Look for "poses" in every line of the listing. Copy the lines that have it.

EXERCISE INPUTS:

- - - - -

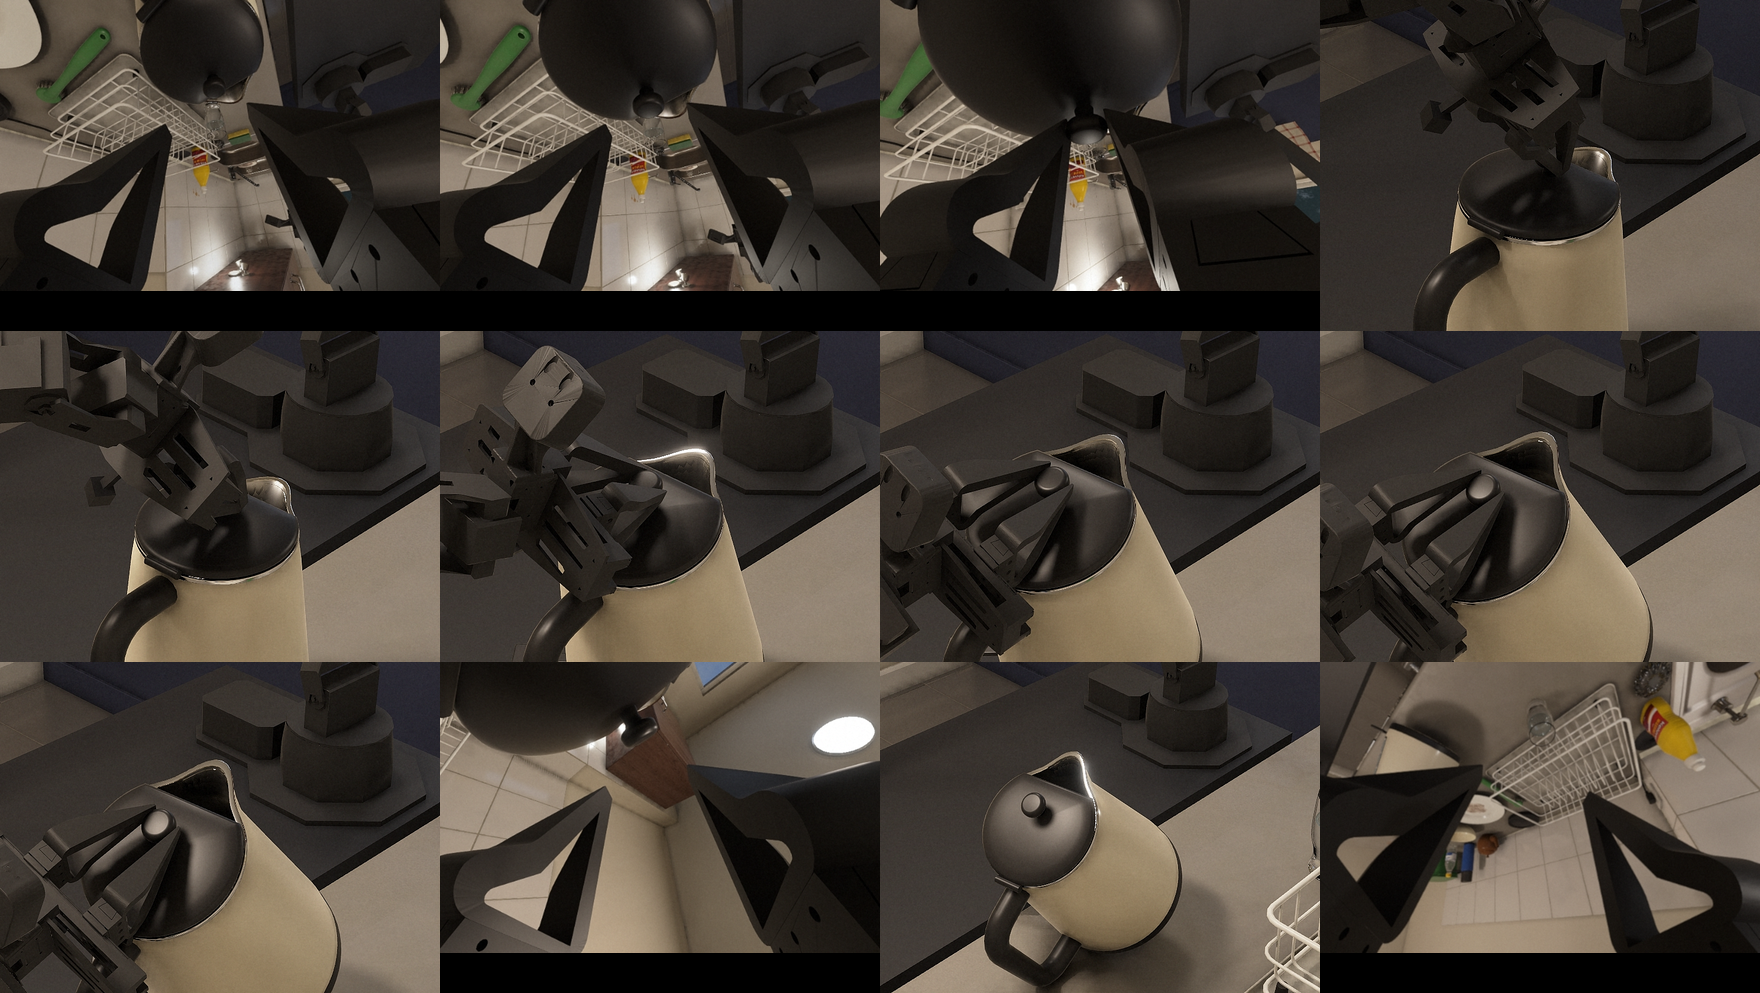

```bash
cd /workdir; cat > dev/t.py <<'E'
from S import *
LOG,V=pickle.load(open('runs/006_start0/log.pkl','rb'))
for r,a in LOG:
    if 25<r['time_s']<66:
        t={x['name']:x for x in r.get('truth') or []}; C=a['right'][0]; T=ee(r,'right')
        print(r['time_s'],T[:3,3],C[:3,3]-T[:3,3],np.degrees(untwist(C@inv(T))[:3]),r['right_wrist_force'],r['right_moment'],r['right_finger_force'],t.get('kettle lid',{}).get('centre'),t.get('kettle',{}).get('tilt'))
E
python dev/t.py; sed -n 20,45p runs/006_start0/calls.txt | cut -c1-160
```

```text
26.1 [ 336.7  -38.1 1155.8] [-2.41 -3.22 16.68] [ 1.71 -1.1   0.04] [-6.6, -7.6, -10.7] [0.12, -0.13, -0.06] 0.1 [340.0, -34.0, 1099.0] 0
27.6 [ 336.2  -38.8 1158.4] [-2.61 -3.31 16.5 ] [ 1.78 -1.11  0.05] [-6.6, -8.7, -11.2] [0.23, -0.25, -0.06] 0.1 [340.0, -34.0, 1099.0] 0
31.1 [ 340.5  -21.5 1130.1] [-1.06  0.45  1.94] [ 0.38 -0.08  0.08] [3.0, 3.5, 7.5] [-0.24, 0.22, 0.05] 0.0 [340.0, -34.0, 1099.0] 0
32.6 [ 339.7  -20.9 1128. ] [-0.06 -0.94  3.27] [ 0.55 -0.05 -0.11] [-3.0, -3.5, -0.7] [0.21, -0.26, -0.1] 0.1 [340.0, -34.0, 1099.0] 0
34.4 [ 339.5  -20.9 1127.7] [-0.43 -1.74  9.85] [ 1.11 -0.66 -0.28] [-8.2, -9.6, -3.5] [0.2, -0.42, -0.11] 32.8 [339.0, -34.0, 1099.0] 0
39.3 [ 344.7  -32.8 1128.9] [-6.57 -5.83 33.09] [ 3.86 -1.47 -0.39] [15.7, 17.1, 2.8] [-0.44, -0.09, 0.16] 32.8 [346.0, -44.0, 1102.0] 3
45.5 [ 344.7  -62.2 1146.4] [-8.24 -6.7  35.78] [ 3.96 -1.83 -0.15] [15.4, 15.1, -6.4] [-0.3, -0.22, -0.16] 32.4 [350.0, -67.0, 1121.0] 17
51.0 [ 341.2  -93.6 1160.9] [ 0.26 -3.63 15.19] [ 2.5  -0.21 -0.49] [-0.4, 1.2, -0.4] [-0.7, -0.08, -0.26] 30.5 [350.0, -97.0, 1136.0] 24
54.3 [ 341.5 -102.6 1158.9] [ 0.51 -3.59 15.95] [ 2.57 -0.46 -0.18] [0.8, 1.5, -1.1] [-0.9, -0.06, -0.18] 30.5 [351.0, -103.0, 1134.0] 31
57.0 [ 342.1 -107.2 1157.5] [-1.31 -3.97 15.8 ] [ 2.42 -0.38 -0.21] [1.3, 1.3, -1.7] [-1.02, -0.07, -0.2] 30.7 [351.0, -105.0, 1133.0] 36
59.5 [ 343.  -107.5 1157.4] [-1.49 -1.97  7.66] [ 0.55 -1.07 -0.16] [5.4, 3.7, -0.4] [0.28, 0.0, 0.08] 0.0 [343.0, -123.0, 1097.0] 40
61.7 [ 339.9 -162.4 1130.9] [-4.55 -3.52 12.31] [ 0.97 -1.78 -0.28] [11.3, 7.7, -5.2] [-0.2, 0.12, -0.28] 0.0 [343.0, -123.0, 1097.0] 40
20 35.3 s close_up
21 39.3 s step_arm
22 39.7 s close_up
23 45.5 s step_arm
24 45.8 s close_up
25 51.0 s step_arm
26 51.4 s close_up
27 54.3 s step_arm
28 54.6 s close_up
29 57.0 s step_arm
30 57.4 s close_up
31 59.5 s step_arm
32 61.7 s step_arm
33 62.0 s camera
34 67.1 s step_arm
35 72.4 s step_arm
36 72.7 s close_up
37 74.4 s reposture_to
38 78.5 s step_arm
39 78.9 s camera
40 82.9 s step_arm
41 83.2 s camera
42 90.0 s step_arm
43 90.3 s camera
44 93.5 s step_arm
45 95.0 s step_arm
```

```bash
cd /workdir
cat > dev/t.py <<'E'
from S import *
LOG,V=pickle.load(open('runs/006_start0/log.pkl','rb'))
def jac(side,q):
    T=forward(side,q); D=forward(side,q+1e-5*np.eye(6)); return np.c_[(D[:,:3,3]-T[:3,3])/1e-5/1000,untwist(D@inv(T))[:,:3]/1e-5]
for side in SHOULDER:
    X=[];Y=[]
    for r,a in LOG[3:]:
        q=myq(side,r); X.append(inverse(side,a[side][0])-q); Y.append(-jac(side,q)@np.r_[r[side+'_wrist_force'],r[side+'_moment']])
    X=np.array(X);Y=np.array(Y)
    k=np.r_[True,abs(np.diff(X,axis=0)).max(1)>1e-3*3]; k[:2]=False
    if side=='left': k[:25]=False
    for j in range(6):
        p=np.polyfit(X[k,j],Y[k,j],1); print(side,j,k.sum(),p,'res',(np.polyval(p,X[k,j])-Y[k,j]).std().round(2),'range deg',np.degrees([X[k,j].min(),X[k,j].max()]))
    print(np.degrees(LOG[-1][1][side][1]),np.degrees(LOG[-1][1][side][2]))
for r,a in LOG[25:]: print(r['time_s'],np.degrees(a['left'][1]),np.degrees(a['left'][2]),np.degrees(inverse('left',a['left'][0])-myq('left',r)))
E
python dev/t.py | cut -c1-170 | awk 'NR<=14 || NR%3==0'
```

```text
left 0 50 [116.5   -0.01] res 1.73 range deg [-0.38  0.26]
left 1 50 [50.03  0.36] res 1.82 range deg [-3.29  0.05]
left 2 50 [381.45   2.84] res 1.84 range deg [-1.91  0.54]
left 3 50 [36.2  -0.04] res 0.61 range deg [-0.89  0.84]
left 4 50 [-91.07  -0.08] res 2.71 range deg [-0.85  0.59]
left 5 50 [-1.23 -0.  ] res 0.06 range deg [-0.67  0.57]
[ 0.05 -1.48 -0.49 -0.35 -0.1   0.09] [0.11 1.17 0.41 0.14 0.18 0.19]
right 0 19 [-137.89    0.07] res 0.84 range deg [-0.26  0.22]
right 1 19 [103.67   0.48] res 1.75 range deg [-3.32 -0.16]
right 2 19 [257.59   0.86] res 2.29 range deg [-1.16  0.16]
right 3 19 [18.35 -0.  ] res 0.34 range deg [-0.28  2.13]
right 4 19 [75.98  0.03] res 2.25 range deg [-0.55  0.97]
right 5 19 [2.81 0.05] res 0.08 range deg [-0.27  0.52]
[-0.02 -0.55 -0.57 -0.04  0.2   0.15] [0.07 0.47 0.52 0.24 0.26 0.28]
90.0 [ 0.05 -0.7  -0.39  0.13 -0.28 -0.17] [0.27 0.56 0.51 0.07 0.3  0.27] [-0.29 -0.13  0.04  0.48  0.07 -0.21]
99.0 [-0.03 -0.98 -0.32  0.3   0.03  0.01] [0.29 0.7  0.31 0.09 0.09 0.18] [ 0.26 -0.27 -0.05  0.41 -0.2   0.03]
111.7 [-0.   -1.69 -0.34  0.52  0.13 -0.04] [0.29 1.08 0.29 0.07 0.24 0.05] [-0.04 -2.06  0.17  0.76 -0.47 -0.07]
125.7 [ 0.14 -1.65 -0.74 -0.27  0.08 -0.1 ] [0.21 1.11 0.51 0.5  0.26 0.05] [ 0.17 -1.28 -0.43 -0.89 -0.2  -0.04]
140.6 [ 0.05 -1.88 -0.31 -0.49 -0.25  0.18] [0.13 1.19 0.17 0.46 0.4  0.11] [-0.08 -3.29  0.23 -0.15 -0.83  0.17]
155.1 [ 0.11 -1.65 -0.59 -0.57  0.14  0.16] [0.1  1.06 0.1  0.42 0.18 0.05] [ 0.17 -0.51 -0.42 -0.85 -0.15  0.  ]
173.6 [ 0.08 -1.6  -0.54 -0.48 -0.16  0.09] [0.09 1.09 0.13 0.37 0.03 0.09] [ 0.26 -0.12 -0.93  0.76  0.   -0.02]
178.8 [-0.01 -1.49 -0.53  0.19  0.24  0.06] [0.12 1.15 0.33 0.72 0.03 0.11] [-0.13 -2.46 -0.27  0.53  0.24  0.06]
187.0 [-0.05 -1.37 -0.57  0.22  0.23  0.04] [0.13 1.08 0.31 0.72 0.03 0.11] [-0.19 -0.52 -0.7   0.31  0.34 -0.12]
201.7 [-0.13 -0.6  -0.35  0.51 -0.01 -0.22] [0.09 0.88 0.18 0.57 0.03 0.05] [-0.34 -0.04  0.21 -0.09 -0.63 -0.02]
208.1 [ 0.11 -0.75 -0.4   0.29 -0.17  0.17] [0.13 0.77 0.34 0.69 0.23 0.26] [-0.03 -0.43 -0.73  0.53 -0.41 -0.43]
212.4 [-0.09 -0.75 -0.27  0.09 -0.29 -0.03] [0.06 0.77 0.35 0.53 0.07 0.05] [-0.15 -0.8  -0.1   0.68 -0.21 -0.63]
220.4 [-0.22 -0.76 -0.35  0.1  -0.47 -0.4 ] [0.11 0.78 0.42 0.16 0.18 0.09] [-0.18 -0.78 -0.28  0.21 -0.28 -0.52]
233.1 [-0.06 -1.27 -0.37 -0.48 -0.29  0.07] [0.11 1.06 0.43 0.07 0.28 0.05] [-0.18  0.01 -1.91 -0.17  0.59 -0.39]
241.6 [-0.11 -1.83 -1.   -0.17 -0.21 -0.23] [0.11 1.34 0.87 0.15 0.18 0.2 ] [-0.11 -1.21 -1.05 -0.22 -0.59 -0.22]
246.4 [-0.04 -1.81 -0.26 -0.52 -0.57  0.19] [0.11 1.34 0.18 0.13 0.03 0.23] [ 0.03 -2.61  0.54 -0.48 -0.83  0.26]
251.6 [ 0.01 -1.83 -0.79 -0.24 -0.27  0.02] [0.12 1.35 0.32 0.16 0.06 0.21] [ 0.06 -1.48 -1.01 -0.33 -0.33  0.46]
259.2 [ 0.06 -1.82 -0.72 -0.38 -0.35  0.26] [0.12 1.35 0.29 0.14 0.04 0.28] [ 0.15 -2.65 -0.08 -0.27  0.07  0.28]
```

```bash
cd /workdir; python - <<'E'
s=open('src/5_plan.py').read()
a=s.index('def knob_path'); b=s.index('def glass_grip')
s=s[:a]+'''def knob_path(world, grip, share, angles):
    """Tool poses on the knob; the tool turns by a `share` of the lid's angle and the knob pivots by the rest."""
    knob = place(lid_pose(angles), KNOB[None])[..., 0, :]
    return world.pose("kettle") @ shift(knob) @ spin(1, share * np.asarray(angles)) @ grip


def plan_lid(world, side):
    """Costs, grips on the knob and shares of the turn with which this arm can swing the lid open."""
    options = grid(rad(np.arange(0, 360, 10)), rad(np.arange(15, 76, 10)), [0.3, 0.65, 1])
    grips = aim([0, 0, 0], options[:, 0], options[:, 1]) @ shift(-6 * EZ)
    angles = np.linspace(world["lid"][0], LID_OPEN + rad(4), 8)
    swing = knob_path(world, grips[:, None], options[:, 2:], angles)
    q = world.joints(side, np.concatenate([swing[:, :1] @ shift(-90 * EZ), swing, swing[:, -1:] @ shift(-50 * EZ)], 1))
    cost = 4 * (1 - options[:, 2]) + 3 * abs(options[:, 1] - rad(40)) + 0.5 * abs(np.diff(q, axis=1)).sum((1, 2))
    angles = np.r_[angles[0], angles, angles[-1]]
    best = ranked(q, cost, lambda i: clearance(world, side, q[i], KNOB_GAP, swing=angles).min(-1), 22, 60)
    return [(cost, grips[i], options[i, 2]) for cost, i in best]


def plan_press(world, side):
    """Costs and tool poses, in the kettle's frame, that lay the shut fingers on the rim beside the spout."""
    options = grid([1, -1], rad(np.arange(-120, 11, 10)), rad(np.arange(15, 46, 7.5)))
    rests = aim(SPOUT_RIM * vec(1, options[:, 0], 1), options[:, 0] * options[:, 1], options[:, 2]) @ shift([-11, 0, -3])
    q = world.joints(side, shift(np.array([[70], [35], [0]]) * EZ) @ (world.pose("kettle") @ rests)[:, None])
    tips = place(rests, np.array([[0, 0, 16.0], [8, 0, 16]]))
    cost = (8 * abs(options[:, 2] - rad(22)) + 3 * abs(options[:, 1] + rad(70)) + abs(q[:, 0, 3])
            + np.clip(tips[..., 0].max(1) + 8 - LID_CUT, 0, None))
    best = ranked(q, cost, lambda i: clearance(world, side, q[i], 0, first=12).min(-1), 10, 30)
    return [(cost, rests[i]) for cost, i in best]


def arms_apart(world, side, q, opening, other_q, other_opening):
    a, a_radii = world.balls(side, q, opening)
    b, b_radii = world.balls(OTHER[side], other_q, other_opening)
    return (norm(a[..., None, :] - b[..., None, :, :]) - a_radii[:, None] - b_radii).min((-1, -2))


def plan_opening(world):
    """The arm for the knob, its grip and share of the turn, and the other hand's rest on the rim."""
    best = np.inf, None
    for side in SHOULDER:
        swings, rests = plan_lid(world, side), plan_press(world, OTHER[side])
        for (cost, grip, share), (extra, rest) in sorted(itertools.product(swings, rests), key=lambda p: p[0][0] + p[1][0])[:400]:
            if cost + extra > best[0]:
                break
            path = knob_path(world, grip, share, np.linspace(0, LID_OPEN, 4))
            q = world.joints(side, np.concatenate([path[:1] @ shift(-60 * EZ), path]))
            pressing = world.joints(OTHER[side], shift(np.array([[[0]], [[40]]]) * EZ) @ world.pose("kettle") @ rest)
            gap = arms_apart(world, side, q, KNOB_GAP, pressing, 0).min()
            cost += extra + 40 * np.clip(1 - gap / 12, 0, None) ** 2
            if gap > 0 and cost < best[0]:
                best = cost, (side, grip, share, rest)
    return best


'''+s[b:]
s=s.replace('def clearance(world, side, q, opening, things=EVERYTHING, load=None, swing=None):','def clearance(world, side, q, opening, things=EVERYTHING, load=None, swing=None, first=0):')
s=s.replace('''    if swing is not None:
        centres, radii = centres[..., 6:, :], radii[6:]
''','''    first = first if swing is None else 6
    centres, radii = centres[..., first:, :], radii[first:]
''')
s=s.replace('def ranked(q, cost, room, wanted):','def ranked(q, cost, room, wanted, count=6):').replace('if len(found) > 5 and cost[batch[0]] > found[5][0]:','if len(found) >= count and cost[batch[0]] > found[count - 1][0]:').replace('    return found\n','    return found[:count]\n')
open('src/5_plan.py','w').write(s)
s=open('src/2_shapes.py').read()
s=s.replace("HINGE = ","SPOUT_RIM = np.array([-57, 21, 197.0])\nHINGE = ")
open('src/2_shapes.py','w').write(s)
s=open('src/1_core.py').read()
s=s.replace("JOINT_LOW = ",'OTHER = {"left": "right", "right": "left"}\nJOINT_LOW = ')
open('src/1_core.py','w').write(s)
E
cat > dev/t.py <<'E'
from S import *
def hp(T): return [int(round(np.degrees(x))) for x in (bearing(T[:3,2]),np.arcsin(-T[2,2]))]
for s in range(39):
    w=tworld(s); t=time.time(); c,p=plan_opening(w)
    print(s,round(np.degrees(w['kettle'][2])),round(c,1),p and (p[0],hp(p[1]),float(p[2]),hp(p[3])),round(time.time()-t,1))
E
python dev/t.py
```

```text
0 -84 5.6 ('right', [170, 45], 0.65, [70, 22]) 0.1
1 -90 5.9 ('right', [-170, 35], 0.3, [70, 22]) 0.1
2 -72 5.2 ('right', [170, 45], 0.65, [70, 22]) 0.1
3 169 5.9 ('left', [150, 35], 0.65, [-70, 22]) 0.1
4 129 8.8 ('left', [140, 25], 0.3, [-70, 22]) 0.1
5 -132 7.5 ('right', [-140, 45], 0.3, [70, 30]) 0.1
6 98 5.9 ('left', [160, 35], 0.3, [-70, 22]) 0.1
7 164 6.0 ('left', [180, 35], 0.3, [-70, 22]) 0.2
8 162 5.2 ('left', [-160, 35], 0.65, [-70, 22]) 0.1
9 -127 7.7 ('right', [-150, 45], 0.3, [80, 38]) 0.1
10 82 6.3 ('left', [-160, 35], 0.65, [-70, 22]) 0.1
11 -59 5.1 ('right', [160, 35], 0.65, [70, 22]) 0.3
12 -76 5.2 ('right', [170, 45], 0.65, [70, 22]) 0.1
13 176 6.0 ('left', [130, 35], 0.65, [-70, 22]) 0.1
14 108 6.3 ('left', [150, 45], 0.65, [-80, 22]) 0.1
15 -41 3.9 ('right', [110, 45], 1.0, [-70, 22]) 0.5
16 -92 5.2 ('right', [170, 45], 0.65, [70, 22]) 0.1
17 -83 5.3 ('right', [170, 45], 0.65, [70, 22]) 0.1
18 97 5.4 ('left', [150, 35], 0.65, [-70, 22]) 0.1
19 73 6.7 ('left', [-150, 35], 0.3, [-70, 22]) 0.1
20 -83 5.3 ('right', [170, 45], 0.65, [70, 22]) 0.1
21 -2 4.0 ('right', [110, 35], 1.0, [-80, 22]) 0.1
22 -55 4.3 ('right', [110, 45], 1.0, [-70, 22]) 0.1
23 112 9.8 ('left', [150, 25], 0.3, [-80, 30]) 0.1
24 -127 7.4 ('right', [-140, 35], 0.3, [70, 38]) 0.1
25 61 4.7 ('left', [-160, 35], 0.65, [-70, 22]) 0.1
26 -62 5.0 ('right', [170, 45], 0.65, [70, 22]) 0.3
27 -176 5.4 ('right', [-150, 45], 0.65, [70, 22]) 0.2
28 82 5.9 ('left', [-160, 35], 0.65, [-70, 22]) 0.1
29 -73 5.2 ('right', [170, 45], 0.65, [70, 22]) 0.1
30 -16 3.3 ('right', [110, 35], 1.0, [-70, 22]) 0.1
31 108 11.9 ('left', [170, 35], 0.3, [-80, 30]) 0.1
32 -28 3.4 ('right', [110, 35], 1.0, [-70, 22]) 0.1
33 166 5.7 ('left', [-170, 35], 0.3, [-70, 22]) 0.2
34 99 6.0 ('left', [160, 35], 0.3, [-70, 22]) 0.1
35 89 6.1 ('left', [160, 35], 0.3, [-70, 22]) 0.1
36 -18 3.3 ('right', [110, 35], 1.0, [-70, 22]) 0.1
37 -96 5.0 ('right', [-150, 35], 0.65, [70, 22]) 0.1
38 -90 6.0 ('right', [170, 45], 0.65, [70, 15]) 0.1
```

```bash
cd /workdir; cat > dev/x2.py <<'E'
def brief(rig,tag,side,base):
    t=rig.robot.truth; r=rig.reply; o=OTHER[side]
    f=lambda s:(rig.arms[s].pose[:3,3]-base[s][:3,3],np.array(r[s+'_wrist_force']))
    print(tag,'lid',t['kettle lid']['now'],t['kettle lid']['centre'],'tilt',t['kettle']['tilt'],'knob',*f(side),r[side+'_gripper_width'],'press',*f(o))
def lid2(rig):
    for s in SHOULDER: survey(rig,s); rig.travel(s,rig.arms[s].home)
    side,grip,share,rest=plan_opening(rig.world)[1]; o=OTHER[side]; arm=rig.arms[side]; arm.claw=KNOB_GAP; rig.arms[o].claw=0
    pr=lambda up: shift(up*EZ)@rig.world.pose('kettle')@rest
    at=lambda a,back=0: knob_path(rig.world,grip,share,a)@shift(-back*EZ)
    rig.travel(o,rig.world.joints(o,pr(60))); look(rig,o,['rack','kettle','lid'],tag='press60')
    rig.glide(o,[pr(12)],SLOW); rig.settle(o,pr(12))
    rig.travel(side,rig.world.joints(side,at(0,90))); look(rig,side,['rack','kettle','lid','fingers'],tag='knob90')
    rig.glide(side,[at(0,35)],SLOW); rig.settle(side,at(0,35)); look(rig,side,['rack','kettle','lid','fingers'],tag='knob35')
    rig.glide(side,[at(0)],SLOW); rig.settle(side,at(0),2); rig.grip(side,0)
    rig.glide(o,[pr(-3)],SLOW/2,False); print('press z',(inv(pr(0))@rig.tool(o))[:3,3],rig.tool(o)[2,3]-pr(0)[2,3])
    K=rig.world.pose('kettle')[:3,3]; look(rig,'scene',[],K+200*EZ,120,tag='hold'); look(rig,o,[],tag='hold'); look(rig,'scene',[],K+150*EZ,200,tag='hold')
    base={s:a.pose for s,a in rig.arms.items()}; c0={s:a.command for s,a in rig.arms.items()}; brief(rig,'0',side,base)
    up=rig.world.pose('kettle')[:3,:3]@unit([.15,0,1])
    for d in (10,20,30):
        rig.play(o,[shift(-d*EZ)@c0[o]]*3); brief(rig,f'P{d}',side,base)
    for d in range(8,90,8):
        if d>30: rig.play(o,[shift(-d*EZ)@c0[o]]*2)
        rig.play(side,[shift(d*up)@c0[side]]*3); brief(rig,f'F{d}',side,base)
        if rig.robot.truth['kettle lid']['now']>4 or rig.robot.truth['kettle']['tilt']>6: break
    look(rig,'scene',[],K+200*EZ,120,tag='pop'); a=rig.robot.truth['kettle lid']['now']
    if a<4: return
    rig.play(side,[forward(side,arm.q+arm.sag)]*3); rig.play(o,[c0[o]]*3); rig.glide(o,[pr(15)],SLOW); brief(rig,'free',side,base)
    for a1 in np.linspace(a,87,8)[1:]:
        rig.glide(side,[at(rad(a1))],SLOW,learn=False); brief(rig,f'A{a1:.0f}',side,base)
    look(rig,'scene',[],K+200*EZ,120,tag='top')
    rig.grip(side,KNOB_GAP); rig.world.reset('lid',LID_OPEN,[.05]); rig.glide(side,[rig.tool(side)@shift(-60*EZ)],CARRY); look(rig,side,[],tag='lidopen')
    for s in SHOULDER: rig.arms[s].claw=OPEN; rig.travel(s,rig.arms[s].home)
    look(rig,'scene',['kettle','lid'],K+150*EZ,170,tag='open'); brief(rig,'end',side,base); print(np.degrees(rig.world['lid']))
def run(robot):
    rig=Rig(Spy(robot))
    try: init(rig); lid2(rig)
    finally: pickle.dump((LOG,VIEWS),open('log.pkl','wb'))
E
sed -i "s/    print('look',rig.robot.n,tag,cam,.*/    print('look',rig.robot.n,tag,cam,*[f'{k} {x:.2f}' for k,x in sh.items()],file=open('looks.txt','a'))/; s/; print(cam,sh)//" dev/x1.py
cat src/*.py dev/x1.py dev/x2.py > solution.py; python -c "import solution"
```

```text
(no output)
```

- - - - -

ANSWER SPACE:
    """Tool poses on the knob; the tool turns by a `share` of the lid's angle and the knob pivots by the rest."""
    """Costs and tool poses, in the kettle's frame, that lay the shut fingers on the rim beside the spout."""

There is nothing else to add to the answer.